Это был тот самый Федька, которому он семнадцать лет тому назад подарил книжку с картинками. Это он упрекнул мать за то, что она не пожалела нищего. С ним вместе вошел и тоже с топором за поясом немой племянник. Теперь это был взрослый, с редкой бородкой, морщинистый жилистый человек, с длинной шеей, решительным и внимательно-пронизывающим взглядом. Оба мужика только позавтракали и шли в лес.
– Сейчас, дедка, – сказал Федор и указал немому сначала на старика, а потом на горницу и показал рукою, как режут хлеб.
Федор вышел на улицу, а немой вернулся в избу. Корней все стоял, опустив голову, прислонившись к стене и опираясь на клюку. Он чувствовал большую слабость и с трудом удерживал рыдания. Немой вышел из избы с большим пахучим ломтем свежего черного хлеба и, перекрестившись, подал Корнею. Когда Корней, приняв хлеб, тоже перекрестился, немой обратился к двери в избу, провел двумя руками по лицу и начал делать вид, что плюет. Он выражал этим неодобрение тетке. Вдруг он замер и, разинув рот, уставился на Корнея, как будто узнавая. Корней не мог больше удерживать слезы и, вытирая глаза, нос и седую бороду полой кафтана, отвернулся от немого и вышел на крыльцо. Он испытывал какое-то особенное, умиленное, восторженное чувство смирения, унижения перед людьми, перед нею, перед сыном, перед всеми людьми, и чувство это и радостно и больно раздирало его душу.
Марфа смотрела из окна и спокойно вздохнула только тогда, когда увидала, что старик скрылся за углом дома.

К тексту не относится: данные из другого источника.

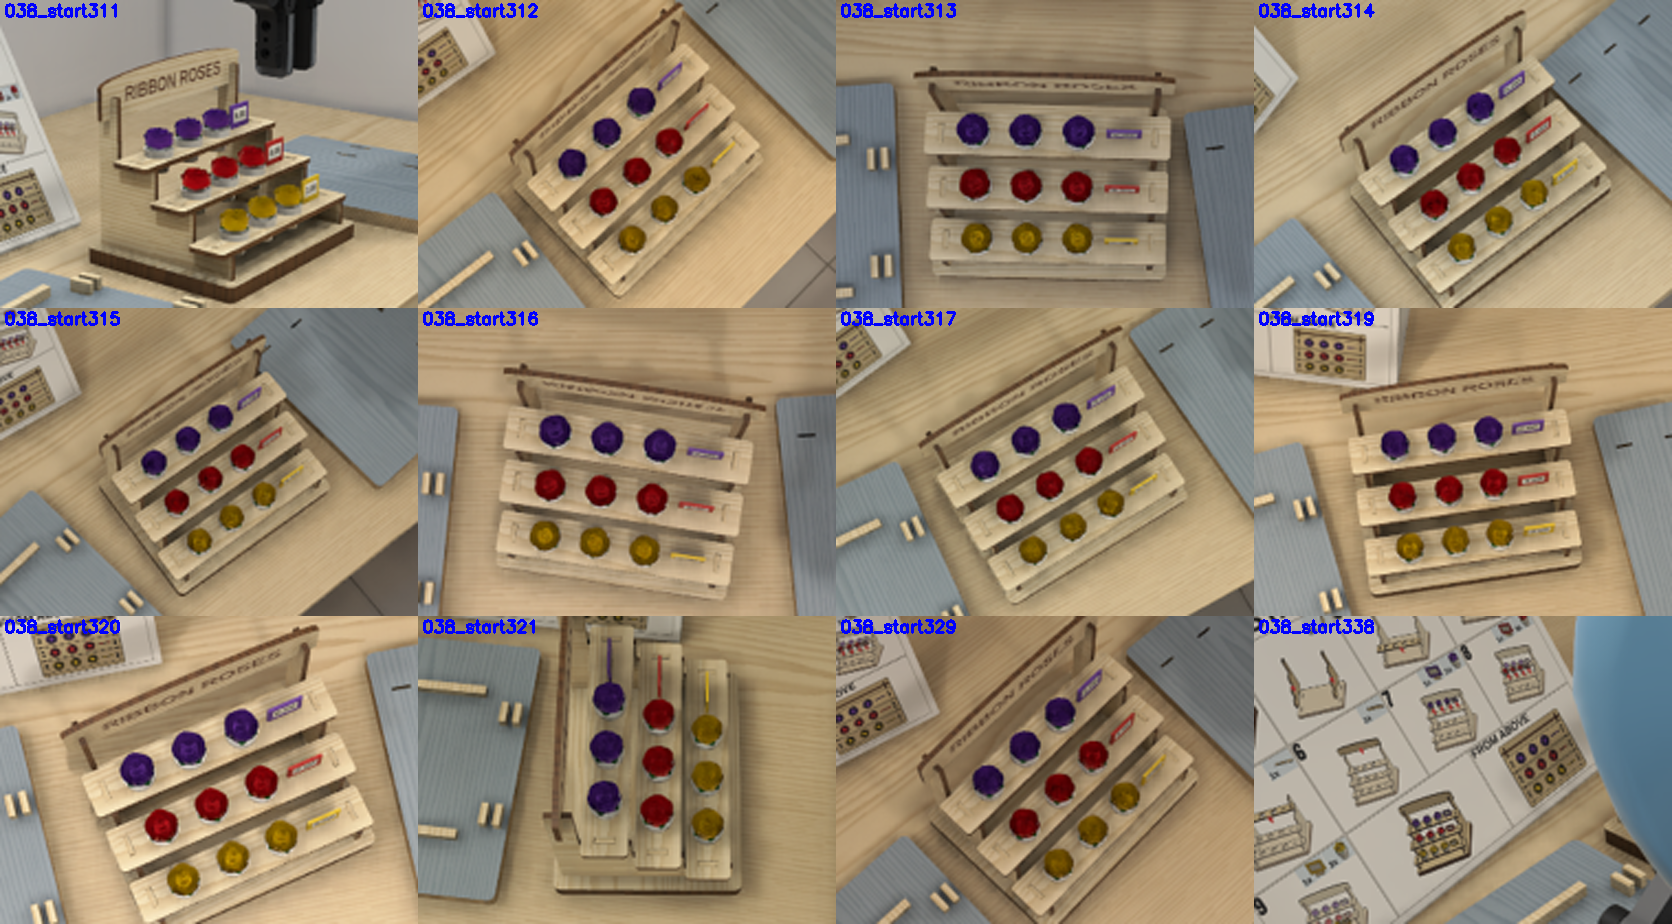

Когда Марфа уверилась, что старик ушел, она села за стан и стала ткать. Она ударила раз десяток бердом, но руки не шли, она остановилась и стала думать и вспоминать, каким она сейчас видела Корнея, – она знала, что это был он – тот самый, который убивал ее и прежде любил ее, и ей было страшно за то, что она сейчас сделала. Не то она сделала, что надо было. А как же надо было обойтись с ним? Ведь он не сказал, что он Корней и что он домой пришел.
И она опять взялась за челнок и продолжала ткать до самого вечера.
Корней с трудом добрел к вечеру до Андреевки и опять попросился ночевать к Зиновеевым. Его приняли.
– Что ж, дед, не пошел дальше?
– Не пошел. Ослаб. Видно, назад пойду. Ночевать пустите?
– Место не пролежишь. Иди сушись.
Всю ночь Корнея трепала лихорадка. Перед утром он забылся, а когда проснулся, домашние все разошлись по своим делам, и в избе оставалась одна Агафья.
Он лежал на хорах, на сухом кафтане, который подостлала ему старуха. Агафья вынимала хлебы из печи.